Here’s an example: The (piano arpeggios) —maintain—> [a steady, metronomic rhythm].

My pyramid is sideways. I should have rotated it 90 degrees left. Instead of reading bottom to top, it reads in towards the center, and then right to left. This map turned out very complicated, but I made larger circles to highlight the most important ideas. I also didn’t label all of my arrows, because it’s starting to look very crowded. It’s still good practice to cover every one. Sometimes writing the verbs helps you realize certain things are connected, even though you originally didn’t put them close to each other.

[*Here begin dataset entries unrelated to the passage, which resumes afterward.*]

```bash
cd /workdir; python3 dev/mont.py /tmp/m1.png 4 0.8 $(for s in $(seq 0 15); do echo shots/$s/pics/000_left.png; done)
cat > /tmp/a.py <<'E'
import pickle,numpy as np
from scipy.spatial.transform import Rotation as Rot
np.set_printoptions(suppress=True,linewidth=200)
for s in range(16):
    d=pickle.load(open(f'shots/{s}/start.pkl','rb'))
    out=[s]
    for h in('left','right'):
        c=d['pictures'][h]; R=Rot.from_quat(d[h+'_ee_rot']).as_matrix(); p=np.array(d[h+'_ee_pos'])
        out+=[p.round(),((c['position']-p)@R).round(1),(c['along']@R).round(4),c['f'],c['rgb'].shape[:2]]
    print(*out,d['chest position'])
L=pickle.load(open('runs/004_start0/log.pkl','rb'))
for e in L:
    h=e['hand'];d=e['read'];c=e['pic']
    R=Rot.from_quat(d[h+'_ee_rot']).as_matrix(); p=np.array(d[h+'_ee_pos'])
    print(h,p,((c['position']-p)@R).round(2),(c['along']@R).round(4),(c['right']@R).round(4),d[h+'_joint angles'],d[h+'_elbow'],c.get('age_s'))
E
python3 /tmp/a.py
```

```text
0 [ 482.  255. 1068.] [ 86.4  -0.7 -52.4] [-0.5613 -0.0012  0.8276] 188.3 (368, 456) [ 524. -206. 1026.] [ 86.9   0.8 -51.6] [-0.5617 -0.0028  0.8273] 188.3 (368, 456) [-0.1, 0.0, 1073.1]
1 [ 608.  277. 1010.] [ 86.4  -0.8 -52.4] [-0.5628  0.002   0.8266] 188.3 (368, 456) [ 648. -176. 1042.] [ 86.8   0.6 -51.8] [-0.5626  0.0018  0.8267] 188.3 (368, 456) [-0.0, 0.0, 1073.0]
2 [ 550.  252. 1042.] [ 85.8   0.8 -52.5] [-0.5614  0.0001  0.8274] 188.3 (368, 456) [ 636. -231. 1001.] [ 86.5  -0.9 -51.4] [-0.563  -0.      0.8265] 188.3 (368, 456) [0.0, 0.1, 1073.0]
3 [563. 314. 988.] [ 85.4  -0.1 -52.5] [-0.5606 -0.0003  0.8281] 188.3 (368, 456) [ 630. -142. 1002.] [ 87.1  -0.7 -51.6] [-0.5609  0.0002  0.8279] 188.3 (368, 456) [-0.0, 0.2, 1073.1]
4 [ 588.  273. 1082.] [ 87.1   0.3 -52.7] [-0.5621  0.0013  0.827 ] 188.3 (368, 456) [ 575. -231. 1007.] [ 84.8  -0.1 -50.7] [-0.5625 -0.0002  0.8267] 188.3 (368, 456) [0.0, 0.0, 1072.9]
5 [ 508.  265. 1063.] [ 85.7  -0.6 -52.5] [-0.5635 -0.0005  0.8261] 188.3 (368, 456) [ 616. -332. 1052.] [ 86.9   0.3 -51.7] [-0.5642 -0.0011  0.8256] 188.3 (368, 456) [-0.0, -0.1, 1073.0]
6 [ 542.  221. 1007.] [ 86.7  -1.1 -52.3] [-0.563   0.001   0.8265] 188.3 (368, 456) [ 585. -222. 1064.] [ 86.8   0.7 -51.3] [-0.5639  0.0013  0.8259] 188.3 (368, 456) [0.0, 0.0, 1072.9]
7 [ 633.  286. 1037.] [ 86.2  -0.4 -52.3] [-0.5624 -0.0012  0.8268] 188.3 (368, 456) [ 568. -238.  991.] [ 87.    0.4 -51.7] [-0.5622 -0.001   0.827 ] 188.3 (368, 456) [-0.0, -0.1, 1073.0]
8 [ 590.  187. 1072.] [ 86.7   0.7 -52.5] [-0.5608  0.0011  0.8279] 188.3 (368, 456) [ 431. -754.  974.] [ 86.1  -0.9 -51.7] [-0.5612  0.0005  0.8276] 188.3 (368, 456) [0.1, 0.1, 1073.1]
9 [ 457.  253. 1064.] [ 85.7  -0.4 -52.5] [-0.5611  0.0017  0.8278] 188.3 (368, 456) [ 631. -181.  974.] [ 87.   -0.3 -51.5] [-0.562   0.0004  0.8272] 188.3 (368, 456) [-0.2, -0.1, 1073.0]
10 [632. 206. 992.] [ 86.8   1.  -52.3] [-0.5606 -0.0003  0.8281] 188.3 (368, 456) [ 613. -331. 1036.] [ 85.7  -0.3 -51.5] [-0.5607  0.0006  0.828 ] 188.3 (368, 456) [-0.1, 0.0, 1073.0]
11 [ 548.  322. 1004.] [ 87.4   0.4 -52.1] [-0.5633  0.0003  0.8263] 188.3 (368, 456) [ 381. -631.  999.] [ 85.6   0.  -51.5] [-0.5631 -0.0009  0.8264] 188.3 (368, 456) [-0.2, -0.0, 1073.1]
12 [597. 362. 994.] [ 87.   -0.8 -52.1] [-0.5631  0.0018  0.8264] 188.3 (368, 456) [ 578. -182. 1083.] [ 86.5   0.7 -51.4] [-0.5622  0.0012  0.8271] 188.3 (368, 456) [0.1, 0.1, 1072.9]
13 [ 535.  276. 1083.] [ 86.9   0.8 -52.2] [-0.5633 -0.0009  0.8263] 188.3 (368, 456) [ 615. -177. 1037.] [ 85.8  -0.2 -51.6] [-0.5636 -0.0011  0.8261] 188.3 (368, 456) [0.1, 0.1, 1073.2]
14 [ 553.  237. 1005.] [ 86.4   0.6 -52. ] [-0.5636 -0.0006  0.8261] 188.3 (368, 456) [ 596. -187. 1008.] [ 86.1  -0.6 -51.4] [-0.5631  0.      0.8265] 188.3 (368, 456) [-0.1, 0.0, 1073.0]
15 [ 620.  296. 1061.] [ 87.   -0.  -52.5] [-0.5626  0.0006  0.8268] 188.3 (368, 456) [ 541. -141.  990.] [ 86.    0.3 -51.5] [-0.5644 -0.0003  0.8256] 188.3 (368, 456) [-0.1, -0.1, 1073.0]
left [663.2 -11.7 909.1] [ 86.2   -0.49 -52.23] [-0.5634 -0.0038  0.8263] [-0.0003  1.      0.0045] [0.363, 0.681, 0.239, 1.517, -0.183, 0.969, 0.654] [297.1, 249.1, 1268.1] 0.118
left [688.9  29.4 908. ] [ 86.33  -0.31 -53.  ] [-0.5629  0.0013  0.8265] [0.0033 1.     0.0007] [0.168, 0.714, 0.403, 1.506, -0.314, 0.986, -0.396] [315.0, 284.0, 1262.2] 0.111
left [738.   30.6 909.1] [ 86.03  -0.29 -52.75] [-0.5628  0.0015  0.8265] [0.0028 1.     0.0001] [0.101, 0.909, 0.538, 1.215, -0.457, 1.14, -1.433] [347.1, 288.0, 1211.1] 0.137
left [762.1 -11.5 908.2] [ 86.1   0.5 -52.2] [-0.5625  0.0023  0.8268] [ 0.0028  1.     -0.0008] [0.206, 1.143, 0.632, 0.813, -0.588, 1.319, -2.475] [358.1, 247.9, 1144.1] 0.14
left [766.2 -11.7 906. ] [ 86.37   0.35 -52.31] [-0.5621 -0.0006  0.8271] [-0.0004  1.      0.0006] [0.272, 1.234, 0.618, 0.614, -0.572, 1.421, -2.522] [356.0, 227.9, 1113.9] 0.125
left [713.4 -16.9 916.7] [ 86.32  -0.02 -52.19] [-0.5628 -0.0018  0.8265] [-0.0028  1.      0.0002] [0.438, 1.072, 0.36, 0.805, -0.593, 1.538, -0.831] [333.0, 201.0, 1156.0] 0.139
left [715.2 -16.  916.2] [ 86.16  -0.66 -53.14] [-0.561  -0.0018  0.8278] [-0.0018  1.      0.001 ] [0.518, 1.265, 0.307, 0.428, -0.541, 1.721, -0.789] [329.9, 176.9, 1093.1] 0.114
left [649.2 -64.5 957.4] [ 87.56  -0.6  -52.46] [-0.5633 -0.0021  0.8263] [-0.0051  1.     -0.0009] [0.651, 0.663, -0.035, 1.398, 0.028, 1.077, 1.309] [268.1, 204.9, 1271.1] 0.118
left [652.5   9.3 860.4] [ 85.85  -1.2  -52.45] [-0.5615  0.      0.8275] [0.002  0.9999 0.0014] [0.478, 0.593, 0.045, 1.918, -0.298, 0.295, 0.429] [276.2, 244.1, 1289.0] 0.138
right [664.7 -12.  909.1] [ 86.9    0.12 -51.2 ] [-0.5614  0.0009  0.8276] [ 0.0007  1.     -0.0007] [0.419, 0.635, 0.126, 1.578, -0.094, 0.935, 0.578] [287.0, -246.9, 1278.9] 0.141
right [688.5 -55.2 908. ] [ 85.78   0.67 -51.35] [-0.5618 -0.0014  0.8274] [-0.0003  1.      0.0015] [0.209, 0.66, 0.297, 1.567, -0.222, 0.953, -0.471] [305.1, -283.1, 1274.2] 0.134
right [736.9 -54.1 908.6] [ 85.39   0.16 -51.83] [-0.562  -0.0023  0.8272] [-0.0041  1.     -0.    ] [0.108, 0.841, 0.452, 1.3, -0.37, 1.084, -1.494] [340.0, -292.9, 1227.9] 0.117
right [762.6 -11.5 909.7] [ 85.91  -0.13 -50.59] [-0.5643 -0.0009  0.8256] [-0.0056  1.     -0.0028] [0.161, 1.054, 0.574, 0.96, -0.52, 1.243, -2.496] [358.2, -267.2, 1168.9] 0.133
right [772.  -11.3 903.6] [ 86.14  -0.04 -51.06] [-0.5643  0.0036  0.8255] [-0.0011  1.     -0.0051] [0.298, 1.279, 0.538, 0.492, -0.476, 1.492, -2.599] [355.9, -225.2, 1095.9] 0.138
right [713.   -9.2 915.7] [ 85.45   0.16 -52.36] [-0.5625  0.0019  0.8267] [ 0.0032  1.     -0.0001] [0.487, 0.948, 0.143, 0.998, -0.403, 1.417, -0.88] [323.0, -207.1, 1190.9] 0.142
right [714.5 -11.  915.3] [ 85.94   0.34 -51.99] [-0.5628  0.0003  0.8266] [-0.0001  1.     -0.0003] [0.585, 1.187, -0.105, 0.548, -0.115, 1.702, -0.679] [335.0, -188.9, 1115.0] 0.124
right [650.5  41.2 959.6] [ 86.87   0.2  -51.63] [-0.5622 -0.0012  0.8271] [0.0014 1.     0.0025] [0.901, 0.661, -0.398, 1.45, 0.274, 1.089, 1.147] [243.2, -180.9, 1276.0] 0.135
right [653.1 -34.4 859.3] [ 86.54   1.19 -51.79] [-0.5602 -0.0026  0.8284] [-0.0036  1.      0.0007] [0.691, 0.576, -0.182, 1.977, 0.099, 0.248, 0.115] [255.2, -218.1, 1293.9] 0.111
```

According to my map, here is my thesis:

“It’s Called: Freefall” engages religious imagery and a more contemporary (pop) identity in juxtaposition, creating a moment of “freefall” between the two.

Untitled Diagram

I can clearly see sections of my thought process. I could use groups (like everything connected to “Heretic symbols] to form paragraphs. I could even use the map as a checklist of things I wanted to talk about in a smart, relevant order.

Making Music Maps has often showed me how I should think about something I just can’t get a firm hold of. Sometimes, they tell me what I always knew. In this case, I knew that I loved the religious aspect of this song, and the twist on it. Now I can say what the twist is, and why it’s important to me.

The twist is juxtaposing belief with disbelief; the promise of relief with the sense of bastardization and failure; the strangely alluring idea of sincere advice coming from the Devil himself; and the pervasiveness of historical values in a generation that tries to devalue them along with all other concerns for their wellbeing, whether prudish and old-fashioned or perceptive and wise.

Speaking of advice from the Devil: if you think this is an interesting system, a great way to practice is to listen to something you’ve never heard before. Consider trying a song you could never make up your mind about. I’ve never liked a song any less after analyzing it. That’s the first step, really. Don’t scare yourself out of examining the things you love because you’re afraid it’ll ruin them. There was something in there that struck a chord with you, and it can’t hurt to learn what it is.